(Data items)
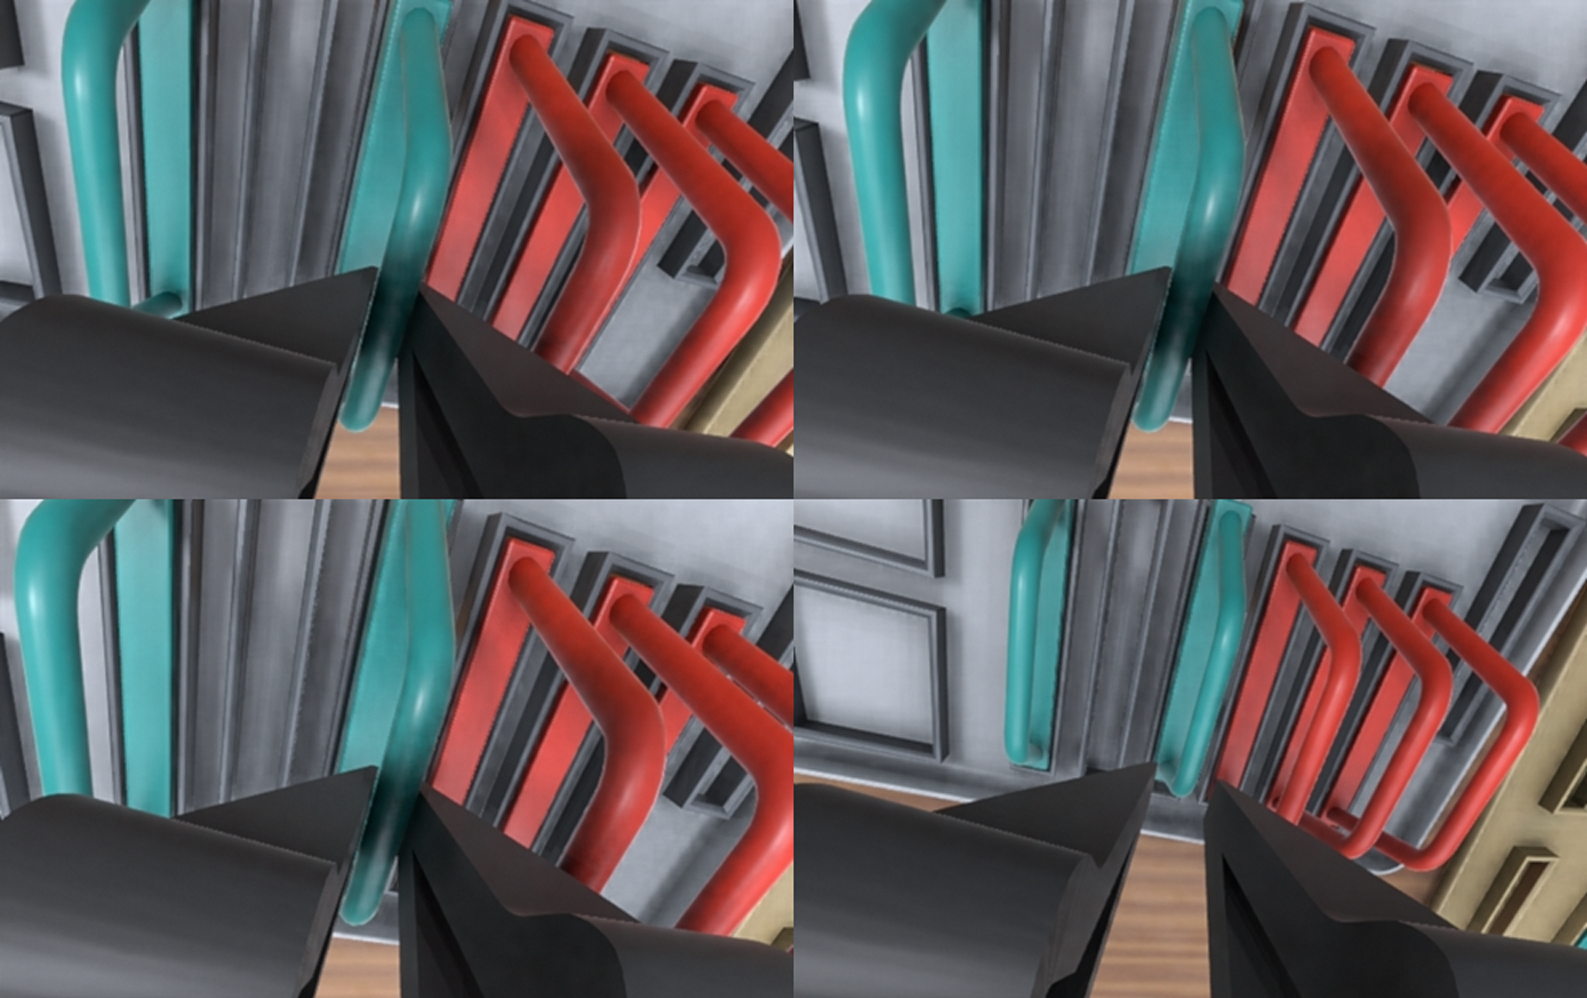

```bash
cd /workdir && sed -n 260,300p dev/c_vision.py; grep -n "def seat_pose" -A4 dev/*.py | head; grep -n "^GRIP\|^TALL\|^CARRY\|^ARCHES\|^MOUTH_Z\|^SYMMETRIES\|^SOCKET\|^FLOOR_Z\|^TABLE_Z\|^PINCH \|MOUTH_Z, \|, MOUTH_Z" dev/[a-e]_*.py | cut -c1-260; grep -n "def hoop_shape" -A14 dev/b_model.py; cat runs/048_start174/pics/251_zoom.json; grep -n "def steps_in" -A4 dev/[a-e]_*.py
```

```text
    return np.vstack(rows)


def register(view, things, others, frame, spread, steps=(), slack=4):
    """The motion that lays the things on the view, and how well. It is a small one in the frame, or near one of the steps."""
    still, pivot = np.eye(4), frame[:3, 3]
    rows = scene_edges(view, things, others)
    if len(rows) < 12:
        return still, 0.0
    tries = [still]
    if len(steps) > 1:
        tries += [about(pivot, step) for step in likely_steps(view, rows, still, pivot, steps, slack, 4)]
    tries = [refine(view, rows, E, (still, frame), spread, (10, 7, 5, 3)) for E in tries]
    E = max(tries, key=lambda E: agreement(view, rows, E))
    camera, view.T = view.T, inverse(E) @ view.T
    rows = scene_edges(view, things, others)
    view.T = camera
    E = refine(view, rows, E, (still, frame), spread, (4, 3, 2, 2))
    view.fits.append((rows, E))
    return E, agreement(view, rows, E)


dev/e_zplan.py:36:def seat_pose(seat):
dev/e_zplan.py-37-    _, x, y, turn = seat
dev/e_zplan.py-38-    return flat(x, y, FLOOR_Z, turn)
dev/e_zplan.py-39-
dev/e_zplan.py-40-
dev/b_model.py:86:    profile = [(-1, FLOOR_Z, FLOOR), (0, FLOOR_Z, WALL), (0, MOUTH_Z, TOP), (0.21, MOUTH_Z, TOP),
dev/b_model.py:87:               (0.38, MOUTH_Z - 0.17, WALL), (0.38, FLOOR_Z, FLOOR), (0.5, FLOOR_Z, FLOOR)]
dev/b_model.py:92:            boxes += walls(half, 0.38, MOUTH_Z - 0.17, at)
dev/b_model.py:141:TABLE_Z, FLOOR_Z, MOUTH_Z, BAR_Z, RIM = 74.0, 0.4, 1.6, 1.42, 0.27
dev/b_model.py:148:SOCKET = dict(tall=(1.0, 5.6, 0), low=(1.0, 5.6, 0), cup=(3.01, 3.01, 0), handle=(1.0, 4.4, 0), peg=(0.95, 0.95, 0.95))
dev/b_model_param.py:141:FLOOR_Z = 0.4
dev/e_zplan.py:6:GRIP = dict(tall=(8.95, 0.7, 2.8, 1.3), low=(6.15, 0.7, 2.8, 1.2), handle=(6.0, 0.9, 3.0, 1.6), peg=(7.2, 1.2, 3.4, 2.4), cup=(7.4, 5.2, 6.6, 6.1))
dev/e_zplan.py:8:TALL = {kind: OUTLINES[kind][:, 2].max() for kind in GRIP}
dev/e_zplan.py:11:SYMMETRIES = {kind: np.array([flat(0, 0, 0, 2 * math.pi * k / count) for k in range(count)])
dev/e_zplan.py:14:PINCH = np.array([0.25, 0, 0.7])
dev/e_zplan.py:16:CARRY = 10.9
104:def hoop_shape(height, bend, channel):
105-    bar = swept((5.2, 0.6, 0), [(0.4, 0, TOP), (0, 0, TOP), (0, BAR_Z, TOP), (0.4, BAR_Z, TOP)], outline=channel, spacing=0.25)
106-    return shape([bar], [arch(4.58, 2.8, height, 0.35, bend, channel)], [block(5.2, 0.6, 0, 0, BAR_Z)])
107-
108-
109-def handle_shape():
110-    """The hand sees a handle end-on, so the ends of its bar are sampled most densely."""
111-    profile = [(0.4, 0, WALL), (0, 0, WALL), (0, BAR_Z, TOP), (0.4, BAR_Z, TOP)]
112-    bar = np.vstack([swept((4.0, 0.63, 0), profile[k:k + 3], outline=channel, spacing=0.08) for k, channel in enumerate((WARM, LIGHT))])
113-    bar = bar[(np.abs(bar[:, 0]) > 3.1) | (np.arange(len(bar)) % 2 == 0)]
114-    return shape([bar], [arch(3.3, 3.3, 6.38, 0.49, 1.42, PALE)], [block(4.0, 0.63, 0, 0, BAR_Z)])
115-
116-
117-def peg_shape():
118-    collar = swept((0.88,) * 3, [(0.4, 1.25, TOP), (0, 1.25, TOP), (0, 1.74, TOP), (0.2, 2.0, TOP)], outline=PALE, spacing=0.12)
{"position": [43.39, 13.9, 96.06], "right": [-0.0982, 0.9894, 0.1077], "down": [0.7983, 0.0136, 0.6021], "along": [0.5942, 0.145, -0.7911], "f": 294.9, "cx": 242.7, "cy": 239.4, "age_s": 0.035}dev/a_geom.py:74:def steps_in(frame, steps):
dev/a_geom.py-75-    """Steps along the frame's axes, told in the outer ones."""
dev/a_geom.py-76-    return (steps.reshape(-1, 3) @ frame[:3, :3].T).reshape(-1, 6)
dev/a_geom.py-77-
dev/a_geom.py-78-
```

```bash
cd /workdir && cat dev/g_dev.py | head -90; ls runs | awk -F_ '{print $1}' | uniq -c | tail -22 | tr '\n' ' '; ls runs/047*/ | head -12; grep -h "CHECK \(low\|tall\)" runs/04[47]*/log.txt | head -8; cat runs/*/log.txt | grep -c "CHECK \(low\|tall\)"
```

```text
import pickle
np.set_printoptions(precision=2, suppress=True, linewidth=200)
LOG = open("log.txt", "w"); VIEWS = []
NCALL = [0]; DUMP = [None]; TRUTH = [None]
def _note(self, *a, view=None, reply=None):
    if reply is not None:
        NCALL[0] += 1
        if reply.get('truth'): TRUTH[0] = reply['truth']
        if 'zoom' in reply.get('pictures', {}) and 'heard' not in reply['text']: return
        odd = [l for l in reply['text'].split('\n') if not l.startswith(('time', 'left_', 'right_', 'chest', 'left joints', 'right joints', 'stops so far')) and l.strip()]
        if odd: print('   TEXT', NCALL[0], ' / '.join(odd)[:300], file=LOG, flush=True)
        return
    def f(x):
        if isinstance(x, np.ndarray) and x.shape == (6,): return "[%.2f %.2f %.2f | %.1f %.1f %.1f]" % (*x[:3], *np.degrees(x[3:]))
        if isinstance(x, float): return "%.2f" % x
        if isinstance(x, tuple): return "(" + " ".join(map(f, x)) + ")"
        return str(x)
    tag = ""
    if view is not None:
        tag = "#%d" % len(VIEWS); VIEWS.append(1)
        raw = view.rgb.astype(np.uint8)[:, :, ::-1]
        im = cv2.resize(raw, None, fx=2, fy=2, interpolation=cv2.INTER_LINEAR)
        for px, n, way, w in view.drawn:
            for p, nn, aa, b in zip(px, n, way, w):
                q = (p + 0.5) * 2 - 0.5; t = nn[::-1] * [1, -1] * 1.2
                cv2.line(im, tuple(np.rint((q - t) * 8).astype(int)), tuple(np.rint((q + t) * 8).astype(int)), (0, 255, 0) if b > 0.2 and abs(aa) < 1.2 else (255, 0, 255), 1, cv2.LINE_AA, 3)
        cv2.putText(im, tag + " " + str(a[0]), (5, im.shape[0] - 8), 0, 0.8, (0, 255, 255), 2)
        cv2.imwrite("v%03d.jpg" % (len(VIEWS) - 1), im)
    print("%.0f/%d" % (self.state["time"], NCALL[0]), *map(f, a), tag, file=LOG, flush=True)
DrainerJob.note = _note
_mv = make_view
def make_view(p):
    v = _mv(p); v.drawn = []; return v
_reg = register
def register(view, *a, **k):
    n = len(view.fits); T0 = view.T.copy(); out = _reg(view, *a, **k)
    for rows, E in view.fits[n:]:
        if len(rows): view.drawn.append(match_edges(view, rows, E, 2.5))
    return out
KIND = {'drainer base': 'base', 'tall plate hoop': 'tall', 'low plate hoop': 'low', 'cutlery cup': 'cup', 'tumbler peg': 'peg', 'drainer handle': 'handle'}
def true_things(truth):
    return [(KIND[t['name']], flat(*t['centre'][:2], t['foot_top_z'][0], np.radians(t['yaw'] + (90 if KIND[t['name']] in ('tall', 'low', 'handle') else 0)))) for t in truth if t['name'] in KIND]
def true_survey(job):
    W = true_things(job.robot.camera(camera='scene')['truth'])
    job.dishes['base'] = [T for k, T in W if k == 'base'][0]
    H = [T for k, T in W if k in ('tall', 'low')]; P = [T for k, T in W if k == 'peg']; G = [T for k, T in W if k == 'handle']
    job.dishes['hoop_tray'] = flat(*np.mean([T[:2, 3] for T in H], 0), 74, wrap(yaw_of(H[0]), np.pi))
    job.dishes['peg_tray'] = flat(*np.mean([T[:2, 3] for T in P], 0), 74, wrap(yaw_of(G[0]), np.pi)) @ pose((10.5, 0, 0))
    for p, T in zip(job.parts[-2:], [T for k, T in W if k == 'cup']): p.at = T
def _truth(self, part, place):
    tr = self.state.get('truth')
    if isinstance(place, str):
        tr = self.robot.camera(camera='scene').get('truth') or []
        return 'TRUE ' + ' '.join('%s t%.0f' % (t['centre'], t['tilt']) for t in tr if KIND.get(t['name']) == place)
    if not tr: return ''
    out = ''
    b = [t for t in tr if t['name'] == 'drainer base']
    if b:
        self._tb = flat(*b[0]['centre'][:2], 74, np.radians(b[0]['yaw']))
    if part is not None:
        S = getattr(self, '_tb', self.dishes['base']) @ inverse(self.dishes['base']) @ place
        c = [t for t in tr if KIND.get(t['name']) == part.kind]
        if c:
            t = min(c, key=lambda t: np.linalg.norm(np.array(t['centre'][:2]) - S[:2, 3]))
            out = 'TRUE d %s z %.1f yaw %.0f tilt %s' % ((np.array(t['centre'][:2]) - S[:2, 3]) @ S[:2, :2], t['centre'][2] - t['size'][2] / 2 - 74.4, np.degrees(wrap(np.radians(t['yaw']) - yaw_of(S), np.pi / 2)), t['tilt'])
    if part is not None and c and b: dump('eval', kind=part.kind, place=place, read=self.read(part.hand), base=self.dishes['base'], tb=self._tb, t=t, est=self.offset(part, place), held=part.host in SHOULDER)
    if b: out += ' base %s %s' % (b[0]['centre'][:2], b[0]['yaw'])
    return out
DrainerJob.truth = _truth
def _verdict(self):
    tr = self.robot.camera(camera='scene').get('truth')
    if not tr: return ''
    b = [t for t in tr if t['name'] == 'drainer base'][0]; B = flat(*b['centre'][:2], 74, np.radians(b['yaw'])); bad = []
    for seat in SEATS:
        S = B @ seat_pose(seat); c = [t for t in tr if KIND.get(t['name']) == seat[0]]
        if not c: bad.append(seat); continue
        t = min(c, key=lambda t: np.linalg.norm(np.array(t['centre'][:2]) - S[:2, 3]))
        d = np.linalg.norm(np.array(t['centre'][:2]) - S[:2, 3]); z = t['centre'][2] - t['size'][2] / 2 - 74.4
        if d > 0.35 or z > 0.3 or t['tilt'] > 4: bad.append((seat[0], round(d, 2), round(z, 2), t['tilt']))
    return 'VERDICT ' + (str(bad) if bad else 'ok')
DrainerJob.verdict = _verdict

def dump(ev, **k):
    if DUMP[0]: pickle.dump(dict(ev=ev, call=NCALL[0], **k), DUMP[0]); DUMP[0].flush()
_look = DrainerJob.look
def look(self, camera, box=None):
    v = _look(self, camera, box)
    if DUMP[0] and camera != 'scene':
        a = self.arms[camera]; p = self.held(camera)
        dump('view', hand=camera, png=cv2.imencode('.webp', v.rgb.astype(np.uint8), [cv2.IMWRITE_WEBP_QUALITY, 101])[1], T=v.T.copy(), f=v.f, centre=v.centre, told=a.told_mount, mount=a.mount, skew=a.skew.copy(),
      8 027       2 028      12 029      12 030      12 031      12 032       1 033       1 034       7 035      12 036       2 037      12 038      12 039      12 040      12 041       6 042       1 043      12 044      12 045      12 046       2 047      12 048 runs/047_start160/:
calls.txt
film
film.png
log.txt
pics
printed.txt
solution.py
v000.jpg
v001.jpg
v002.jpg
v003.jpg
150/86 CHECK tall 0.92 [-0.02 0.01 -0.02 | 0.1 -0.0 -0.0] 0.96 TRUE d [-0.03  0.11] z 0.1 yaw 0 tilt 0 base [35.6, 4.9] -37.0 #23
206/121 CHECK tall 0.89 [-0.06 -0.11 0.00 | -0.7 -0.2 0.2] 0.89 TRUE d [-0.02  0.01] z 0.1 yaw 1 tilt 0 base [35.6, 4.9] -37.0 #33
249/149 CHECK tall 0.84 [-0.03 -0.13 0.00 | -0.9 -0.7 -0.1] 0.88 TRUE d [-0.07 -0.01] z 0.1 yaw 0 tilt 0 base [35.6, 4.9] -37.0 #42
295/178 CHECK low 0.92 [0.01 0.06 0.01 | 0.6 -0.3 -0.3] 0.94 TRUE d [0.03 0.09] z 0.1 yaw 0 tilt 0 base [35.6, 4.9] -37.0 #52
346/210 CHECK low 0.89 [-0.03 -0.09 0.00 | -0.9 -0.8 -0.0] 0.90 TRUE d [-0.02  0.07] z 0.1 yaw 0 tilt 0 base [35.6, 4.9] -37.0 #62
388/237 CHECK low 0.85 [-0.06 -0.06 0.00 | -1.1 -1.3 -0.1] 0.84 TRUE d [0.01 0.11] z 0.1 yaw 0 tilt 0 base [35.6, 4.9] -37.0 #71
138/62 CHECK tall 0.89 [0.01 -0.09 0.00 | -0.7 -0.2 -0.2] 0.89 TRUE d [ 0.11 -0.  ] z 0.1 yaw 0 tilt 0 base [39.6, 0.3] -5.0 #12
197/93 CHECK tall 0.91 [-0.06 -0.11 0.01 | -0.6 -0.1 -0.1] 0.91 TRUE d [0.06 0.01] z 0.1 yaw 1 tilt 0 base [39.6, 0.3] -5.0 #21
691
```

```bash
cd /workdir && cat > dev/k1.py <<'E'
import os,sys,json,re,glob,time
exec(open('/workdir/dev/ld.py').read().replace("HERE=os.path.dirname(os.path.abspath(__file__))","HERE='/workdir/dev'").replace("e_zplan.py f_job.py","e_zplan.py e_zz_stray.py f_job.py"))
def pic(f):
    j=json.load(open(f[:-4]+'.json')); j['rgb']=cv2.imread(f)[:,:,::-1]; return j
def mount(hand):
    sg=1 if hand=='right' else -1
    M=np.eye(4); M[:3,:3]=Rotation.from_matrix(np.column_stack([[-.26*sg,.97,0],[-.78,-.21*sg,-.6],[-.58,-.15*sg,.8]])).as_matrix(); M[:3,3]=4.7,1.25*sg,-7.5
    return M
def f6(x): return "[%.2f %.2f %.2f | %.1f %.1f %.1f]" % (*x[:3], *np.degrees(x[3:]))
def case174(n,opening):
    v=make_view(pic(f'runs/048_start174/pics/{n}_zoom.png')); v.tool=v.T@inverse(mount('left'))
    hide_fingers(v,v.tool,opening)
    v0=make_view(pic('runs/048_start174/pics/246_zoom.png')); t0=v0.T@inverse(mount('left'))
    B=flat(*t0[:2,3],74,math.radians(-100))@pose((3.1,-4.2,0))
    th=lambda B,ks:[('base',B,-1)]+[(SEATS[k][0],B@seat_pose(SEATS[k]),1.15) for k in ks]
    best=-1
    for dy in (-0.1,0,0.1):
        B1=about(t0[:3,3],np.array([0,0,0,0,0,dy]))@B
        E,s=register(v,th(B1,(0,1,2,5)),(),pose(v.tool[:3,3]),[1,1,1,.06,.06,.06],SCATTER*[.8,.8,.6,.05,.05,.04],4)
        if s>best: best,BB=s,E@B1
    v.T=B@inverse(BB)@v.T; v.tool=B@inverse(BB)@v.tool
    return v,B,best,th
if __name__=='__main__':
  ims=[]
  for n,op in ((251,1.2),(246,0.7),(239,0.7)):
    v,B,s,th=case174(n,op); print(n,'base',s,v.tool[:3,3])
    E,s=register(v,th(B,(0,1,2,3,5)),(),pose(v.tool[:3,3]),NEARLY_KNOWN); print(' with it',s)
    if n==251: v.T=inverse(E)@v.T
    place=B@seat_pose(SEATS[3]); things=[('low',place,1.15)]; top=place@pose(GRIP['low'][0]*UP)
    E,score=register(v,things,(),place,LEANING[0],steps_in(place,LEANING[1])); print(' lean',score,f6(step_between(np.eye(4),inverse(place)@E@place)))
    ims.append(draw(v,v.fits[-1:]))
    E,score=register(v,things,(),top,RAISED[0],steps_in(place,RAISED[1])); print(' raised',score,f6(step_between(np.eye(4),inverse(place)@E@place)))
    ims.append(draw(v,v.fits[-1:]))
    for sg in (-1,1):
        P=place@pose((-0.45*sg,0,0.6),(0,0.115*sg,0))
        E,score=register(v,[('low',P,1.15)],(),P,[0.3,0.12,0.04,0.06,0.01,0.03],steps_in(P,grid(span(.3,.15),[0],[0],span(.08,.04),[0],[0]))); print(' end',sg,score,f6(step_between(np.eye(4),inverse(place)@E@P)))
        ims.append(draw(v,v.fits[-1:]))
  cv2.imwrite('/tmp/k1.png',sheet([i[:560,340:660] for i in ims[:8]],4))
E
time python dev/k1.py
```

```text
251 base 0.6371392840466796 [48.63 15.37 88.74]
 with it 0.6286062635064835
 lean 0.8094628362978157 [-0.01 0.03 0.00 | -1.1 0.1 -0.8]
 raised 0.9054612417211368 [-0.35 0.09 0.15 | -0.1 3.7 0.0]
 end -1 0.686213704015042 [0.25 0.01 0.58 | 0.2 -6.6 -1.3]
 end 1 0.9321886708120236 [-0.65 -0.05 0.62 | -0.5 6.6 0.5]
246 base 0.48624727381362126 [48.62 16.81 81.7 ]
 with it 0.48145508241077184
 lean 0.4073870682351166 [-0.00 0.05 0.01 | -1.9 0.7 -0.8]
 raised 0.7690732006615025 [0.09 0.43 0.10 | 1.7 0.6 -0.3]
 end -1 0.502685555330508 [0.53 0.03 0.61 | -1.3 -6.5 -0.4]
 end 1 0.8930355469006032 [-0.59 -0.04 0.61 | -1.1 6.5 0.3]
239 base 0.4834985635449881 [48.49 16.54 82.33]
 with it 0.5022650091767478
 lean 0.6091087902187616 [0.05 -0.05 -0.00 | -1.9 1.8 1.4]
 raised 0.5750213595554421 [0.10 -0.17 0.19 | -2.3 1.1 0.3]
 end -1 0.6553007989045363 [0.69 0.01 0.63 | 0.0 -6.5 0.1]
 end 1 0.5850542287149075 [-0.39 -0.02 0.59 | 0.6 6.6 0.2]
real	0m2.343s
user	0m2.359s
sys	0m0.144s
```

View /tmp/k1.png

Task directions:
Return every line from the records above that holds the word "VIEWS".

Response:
LOG = open("log.txt", "w"); VIEWS = []
        tag = "#%d" % len(VIEWS); VIEWS.append(1)
        cv2.imwrite("v%03d.jpg" % (len(VIEWS) - 1), im)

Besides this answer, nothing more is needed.